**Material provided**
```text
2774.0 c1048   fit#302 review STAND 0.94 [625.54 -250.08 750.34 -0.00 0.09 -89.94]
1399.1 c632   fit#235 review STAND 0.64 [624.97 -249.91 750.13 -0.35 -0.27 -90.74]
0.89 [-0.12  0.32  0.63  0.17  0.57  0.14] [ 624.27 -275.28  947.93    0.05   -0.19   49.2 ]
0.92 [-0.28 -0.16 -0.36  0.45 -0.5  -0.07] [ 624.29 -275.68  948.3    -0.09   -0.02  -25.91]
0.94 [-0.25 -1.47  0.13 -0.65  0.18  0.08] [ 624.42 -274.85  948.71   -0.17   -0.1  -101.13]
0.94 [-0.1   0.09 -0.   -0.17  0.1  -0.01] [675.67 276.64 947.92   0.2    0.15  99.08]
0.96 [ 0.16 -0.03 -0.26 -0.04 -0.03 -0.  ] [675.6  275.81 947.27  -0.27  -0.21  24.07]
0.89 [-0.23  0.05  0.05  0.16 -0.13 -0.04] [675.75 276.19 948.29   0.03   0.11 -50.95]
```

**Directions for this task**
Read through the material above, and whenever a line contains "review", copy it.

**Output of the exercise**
2774.0 c1048   fit#302 review STAND 0.94 [625.54 -250.08 750.34 -0.00 0.09 -89.94]
1399.1 c632   fit#235 review STAND 0.64 [624.97 -249.91 750.13 -0.35 -0.27 -90.74]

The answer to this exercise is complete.